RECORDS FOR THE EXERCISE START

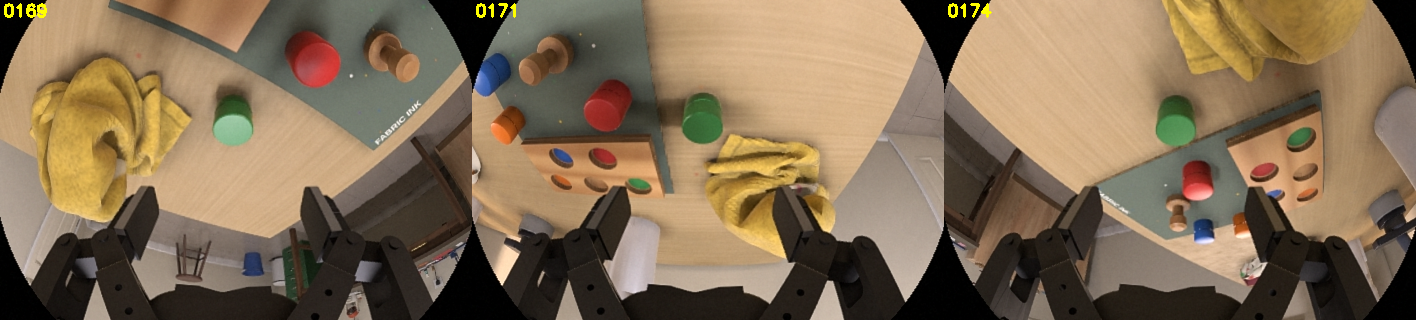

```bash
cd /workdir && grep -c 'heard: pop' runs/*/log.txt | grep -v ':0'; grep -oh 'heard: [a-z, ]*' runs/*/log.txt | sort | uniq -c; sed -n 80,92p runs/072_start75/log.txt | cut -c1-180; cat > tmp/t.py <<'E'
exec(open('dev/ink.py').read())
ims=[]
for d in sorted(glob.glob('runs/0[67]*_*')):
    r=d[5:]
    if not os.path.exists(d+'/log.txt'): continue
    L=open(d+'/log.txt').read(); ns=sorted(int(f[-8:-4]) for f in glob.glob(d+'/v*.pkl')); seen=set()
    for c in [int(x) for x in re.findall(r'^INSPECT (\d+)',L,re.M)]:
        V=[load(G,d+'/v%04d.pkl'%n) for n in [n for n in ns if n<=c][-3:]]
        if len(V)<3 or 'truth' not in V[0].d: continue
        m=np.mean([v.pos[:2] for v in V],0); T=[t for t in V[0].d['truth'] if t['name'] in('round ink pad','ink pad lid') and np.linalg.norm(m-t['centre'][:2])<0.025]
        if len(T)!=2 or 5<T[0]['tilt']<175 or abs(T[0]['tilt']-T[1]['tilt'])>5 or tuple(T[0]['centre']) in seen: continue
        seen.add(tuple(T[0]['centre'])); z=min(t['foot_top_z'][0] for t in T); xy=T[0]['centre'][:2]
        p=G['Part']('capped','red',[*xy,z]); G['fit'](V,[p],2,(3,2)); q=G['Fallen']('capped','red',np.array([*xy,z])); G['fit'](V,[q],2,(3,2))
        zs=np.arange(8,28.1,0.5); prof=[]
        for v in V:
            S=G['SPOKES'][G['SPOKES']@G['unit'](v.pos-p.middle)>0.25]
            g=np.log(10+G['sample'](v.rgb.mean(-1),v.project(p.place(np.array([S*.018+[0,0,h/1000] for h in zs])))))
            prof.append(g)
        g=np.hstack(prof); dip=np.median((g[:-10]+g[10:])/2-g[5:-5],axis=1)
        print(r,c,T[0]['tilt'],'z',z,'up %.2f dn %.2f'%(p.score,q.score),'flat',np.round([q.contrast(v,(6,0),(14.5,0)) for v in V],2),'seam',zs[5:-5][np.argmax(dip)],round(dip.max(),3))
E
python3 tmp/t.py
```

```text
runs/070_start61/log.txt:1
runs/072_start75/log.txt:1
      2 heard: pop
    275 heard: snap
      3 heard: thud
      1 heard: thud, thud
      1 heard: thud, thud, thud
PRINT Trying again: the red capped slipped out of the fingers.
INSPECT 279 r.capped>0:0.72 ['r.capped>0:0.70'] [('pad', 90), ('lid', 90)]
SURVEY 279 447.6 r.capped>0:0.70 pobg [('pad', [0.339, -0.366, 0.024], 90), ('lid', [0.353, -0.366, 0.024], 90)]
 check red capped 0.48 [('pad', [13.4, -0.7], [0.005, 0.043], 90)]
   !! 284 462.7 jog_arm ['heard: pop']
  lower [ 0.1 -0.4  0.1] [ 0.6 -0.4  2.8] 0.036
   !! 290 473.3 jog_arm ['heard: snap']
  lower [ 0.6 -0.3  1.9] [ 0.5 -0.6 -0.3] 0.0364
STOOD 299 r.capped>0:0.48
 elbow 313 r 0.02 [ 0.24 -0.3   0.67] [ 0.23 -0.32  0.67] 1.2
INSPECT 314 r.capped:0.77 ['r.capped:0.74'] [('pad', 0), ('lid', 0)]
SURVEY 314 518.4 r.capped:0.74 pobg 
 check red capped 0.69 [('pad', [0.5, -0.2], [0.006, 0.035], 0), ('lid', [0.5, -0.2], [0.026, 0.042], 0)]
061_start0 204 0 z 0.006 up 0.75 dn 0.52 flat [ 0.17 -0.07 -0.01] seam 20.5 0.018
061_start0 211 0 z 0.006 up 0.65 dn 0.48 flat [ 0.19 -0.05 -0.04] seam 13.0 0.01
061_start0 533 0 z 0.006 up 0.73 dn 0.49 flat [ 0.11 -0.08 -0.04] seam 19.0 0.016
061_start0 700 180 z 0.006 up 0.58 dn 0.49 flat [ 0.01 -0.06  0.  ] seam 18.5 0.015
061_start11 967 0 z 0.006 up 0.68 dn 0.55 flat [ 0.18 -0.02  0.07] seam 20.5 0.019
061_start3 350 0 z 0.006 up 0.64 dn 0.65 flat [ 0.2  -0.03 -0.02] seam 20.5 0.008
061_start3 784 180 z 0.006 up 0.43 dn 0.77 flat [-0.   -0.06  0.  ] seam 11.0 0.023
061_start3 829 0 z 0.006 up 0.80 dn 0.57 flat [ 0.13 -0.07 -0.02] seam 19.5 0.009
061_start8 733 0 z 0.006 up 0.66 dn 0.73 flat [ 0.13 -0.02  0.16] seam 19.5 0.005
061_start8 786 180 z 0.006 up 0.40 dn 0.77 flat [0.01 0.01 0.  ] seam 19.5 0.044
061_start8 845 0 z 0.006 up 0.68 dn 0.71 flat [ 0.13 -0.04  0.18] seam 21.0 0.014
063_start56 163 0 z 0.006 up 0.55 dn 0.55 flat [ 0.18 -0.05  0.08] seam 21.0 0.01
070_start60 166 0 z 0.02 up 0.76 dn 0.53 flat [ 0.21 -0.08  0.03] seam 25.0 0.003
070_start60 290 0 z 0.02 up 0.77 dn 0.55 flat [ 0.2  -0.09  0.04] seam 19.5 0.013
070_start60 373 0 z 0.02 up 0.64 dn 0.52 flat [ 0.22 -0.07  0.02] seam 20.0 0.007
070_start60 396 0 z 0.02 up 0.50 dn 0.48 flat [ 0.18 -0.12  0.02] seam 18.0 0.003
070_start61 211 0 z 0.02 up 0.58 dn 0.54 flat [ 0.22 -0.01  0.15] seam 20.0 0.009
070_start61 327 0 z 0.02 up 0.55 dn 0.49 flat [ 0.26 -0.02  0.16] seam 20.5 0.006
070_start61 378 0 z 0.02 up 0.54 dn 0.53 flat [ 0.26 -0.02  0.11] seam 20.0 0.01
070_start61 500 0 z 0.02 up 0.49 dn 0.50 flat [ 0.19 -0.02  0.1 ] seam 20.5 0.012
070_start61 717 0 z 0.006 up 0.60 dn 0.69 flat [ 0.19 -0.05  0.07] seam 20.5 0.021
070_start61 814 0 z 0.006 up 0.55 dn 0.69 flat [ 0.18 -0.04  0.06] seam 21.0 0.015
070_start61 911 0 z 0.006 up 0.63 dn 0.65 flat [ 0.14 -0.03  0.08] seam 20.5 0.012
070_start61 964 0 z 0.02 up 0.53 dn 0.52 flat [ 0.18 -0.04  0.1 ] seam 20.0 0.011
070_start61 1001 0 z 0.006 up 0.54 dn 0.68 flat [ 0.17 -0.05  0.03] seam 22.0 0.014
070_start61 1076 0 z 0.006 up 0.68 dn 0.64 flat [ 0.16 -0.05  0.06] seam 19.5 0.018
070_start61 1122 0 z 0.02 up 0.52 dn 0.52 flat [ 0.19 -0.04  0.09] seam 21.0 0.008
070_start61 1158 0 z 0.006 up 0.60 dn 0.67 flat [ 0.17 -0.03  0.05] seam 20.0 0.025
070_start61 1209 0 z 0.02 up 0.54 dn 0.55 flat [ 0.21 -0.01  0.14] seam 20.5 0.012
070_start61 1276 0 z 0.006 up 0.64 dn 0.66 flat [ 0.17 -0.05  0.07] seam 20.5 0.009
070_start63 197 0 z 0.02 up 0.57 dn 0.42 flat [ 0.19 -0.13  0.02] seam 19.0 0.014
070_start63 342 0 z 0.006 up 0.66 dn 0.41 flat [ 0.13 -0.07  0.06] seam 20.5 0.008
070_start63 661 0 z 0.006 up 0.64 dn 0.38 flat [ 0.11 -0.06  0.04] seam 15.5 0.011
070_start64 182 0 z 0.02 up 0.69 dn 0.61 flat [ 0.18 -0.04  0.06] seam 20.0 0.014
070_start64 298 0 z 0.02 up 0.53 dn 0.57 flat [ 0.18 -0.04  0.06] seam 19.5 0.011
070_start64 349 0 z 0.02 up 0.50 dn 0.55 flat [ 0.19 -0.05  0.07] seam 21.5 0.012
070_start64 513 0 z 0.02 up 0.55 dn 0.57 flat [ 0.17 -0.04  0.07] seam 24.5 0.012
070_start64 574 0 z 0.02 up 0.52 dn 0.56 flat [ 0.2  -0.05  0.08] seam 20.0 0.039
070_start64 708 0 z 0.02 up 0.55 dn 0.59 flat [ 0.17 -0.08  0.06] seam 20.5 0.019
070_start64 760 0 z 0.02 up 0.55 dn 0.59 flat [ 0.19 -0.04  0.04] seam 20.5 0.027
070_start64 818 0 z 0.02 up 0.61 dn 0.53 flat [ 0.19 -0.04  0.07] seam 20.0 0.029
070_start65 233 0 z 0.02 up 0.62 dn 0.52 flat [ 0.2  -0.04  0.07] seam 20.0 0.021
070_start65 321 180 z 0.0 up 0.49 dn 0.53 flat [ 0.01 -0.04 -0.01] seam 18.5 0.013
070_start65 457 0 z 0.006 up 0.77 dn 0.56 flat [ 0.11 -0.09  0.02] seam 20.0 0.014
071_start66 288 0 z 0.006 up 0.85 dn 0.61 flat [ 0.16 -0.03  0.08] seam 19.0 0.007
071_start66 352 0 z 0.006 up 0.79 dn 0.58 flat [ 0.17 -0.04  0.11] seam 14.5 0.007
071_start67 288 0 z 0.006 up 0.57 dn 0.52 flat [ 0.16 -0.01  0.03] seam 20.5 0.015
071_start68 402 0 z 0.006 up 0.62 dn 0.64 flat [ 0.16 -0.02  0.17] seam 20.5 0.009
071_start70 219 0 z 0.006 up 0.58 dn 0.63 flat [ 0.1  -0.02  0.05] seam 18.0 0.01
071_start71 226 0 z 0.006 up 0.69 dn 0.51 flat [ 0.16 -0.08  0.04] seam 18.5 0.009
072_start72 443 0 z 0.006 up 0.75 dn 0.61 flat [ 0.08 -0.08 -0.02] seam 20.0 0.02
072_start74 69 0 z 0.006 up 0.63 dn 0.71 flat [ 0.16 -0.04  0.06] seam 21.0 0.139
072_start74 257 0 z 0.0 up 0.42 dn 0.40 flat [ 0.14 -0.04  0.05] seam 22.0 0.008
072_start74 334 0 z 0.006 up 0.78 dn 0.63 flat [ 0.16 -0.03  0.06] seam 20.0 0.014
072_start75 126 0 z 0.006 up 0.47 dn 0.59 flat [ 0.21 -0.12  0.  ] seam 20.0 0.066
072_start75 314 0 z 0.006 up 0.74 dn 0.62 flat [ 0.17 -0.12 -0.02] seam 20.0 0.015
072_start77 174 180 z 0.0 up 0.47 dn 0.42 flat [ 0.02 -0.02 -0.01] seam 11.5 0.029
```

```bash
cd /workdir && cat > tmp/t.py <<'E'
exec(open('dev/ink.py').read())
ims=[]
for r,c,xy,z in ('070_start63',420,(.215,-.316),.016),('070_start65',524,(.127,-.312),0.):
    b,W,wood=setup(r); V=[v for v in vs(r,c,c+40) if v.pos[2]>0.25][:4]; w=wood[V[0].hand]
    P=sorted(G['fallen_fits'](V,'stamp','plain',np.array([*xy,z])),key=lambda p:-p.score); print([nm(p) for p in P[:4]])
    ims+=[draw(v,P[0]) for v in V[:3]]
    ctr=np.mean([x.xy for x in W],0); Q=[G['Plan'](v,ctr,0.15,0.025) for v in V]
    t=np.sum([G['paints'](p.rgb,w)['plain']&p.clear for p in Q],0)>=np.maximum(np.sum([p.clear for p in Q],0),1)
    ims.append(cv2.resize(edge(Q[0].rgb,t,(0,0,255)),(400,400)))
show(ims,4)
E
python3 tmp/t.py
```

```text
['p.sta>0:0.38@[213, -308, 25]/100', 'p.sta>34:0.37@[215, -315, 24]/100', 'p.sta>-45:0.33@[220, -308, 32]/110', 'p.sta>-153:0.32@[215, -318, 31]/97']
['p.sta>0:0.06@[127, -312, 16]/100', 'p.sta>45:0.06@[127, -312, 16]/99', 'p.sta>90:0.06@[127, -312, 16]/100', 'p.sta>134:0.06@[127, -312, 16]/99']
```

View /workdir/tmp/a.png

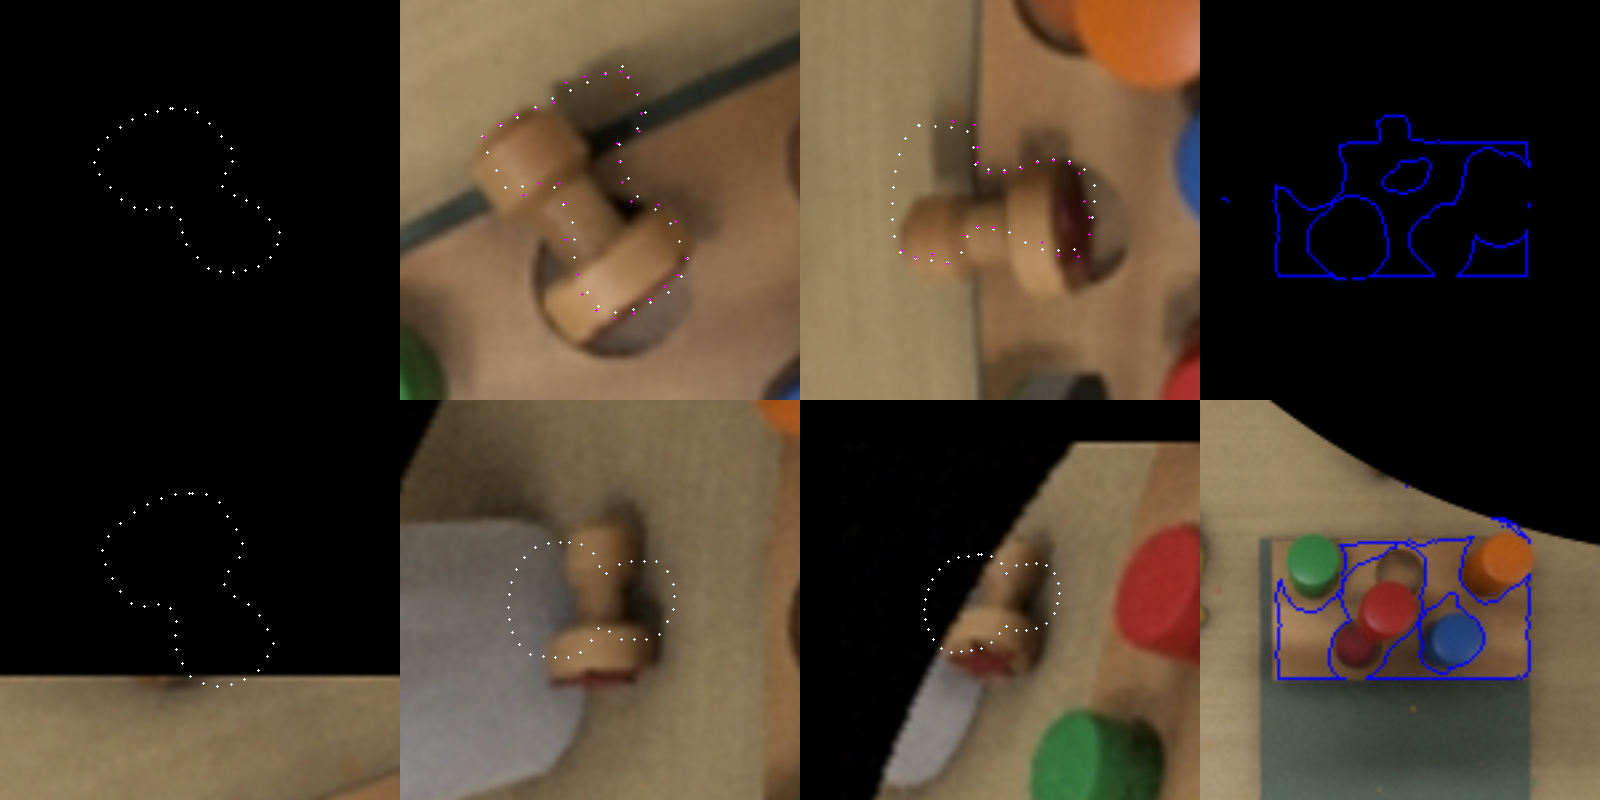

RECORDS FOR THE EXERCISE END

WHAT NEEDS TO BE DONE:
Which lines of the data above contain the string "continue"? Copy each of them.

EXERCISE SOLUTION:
    if not os.path.exists(d+'/log.txt'): continue
        if len(V)<3 or 'truth' not in V[0].d: continue
        if len(T)!=2 or 5<T[0]['tilt']<175 or abs(T[0]['tilt']-T[1]['tilt'])>5 or tuple(T[0]['centre']) in seen: continue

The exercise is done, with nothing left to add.